At the Saint Petesburg Dr. Berezin Medical Institute, efforts are made to maintain the attention of all specialties despite the "dictatorship" of the pandemic
At the moment, anti-COVID healthcare is rapidly displacing non-COVID healthcare and the volume of specialized cancer care, like other types of specialized care, is rapidly declining. Healthcare professionals note a sharp drop in people seeking initial care, reduced access to elective surgery, timely treatment of diseases of the cardiovascular system, hemodialysis, and much more.
How oncology hospitals can address these challenges?
Dr. Berezin Medical Institute (Saint Petersburg, Russia) trying to maintain cancer treatment despite of COVID-19. Main actions based on reducing the chances of infection for both staff and patients:
● Epidemic-control points at the entrance
● Temperature measurement
● Thorough hand sanitizing
● Separation of patient flows
● Visitation restrictions
● Widespread use of medical masks
● Testing patients for COVID-19 before hospitalization
● Quarantine measures in all facilities
● Ongoing frequent cleaning with disinfectants
● Airing the rooms
● maintaining social distancing as much as possible during the day
● reducing the number of personnel in each particular room.

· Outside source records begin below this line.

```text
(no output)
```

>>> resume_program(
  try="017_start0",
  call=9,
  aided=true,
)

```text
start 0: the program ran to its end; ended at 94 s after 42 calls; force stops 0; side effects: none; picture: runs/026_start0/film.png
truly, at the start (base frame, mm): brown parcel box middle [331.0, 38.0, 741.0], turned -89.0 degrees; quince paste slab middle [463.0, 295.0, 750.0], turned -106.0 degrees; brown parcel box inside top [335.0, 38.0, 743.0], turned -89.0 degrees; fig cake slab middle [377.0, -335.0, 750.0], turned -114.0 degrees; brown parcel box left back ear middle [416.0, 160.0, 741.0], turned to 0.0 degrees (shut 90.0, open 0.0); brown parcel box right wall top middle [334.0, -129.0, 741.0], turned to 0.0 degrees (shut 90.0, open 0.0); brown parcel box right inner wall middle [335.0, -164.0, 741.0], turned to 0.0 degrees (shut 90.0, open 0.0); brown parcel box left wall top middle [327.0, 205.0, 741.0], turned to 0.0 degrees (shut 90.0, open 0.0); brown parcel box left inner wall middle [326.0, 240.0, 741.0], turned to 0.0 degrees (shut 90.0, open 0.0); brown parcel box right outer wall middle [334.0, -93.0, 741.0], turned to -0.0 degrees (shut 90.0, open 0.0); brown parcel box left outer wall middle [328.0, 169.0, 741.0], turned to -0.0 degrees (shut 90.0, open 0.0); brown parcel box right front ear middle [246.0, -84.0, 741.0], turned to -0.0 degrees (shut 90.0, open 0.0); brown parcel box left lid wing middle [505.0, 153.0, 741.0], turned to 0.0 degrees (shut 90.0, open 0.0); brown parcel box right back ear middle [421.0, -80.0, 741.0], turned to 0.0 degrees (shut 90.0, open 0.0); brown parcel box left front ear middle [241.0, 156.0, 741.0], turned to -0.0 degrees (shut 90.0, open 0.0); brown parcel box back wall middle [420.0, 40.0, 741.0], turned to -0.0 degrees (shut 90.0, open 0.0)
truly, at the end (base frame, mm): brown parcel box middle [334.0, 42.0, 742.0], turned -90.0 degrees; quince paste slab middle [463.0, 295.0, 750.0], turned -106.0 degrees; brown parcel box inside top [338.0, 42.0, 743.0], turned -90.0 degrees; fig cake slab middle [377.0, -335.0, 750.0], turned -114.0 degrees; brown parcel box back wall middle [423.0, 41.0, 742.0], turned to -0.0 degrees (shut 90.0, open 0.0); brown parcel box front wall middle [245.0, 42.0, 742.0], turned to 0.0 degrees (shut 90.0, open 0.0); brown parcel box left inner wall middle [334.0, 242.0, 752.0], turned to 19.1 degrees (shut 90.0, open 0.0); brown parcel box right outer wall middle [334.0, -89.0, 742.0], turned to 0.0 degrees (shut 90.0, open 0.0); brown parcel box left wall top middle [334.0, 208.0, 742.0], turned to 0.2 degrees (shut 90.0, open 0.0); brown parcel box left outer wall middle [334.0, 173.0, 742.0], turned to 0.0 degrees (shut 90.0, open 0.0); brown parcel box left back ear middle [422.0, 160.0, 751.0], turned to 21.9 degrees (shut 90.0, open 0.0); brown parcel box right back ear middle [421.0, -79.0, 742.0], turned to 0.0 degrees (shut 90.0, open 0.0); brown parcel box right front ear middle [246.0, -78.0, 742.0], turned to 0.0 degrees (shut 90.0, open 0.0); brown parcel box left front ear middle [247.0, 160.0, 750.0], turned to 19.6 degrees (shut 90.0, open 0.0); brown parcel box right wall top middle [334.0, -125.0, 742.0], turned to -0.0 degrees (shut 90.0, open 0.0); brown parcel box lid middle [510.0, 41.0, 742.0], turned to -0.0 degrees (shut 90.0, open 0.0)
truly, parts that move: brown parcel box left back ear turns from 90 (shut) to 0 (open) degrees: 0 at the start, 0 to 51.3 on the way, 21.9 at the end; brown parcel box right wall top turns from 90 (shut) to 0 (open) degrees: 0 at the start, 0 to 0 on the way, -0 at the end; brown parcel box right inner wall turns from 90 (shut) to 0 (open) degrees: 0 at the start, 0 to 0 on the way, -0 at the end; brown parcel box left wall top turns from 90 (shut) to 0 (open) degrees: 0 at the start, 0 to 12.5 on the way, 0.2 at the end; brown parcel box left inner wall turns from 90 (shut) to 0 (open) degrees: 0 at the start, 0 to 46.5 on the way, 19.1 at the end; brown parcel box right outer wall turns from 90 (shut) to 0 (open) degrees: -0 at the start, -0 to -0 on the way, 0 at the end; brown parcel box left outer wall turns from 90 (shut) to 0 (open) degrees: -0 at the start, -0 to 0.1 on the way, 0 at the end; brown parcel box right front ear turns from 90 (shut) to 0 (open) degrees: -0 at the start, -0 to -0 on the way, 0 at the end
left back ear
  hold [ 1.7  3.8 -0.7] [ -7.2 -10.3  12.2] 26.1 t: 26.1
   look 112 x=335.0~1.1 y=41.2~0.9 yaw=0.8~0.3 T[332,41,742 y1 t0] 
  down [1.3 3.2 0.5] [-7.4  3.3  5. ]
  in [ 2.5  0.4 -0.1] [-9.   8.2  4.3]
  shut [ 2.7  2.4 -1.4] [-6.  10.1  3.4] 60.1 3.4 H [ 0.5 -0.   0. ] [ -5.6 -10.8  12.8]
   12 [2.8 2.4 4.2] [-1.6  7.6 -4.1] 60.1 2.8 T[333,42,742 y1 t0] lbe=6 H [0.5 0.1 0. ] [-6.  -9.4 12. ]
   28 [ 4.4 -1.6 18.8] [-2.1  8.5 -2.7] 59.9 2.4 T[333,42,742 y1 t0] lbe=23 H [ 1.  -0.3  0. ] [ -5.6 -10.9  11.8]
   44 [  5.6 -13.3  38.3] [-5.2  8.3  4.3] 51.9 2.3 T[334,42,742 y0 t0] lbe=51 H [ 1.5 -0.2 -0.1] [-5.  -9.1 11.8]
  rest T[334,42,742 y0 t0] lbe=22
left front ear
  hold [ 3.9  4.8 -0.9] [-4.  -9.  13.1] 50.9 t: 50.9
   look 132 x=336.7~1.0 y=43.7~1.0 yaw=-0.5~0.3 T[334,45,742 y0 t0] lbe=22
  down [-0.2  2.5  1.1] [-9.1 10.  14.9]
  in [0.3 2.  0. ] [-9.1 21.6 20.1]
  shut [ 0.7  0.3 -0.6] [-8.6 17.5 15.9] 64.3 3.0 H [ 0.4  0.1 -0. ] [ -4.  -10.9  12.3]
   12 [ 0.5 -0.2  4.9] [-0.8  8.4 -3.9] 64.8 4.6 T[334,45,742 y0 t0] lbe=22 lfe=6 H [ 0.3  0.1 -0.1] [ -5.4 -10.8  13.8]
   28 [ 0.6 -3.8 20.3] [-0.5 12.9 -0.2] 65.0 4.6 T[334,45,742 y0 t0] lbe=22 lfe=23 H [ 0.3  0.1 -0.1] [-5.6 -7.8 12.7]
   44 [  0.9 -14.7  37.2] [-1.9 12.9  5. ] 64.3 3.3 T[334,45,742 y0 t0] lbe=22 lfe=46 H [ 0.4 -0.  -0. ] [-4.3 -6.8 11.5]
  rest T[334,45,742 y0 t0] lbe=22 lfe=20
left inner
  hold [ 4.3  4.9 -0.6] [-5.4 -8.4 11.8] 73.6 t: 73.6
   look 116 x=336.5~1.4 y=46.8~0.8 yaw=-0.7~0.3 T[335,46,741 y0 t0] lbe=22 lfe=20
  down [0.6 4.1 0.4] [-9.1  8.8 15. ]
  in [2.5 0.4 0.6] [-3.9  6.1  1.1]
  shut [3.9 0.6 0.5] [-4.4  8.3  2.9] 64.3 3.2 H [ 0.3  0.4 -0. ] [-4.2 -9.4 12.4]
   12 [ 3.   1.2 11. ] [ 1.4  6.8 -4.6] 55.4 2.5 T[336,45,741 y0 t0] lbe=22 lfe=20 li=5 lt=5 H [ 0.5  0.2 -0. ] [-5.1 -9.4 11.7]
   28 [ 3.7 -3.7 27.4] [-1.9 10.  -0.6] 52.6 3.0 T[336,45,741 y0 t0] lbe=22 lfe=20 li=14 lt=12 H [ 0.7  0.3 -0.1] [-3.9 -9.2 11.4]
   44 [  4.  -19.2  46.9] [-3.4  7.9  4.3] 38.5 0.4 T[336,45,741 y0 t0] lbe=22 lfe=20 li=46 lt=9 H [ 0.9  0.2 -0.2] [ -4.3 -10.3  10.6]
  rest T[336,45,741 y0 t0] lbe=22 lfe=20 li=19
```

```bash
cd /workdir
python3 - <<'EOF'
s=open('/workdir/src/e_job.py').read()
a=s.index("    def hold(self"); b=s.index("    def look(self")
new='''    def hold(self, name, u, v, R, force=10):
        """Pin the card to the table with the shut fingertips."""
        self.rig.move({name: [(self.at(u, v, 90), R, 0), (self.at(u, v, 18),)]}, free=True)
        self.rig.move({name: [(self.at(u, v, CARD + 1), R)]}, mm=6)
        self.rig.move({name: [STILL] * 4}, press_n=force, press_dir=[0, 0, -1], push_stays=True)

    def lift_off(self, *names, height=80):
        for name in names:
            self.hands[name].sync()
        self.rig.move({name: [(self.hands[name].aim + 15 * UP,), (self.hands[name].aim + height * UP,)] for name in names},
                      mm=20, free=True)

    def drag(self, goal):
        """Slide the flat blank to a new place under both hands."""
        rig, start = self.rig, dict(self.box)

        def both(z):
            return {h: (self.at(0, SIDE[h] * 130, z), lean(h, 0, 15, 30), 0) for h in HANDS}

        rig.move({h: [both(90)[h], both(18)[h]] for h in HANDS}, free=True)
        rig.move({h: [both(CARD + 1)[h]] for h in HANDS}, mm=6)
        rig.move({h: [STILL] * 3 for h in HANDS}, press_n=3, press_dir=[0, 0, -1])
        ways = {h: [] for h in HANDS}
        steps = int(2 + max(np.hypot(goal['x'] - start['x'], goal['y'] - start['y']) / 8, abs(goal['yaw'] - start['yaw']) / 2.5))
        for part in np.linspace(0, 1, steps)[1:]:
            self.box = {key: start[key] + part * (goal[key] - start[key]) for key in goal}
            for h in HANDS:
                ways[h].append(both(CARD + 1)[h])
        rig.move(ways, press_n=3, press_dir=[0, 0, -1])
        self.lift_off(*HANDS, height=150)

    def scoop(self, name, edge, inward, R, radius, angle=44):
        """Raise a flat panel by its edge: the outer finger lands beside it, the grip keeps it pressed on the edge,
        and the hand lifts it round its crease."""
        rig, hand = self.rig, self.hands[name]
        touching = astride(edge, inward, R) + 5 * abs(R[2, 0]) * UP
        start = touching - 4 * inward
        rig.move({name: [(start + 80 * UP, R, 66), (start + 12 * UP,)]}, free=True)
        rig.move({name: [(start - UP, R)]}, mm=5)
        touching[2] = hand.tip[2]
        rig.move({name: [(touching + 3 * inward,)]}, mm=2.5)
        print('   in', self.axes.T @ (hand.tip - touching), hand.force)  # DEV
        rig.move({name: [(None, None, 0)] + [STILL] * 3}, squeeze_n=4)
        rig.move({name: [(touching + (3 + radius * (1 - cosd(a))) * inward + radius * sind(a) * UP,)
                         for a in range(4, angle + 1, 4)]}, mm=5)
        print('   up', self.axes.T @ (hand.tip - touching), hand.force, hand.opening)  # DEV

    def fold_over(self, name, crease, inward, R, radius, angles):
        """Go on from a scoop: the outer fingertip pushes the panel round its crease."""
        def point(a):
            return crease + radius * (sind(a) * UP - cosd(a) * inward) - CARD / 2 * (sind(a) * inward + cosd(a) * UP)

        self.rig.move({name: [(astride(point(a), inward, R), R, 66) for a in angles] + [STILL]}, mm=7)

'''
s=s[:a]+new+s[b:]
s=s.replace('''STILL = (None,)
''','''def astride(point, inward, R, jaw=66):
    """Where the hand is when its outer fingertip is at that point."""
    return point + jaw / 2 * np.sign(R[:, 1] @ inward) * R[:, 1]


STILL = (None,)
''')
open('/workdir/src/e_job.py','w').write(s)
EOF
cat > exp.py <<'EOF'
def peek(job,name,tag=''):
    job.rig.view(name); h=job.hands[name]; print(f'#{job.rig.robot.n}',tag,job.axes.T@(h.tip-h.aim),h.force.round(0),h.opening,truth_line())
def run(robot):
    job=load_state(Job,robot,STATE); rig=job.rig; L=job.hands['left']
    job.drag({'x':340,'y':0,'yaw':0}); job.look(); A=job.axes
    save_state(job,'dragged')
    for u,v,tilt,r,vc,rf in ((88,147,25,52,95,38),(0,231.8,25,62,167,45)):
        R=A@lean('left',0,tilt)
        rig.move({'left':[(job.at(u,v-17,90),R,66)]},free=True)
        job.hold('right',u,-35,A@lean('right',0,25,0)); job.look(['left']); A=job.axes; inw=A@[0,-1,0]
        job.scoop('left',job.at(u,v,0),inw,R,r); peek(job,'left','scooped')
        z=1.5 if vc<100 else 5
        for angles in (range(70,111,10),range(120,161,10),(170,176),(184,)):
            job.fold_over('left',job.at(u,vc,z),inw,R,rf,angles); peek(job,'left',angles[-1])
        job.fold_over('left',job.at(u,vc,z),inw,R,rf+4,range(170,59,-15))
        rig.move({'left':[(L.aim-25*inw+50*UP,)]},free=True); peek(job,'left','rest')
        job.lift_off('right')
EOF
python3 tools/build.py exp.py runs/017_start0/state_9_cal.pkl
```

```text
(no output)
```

Surgery is critical, but hospital decided to stop elective surgical activities where it is possible, in radiation oncology, based on the recommendations of American and European oncological societies, standard radiotherapy was replaced by radiosurgical treatment and hypofractionation; chemotherapy has been maximally shifted into outpatient setting, which allows to reduce the total number and duration of visits to clinics and reduce the chances of infection.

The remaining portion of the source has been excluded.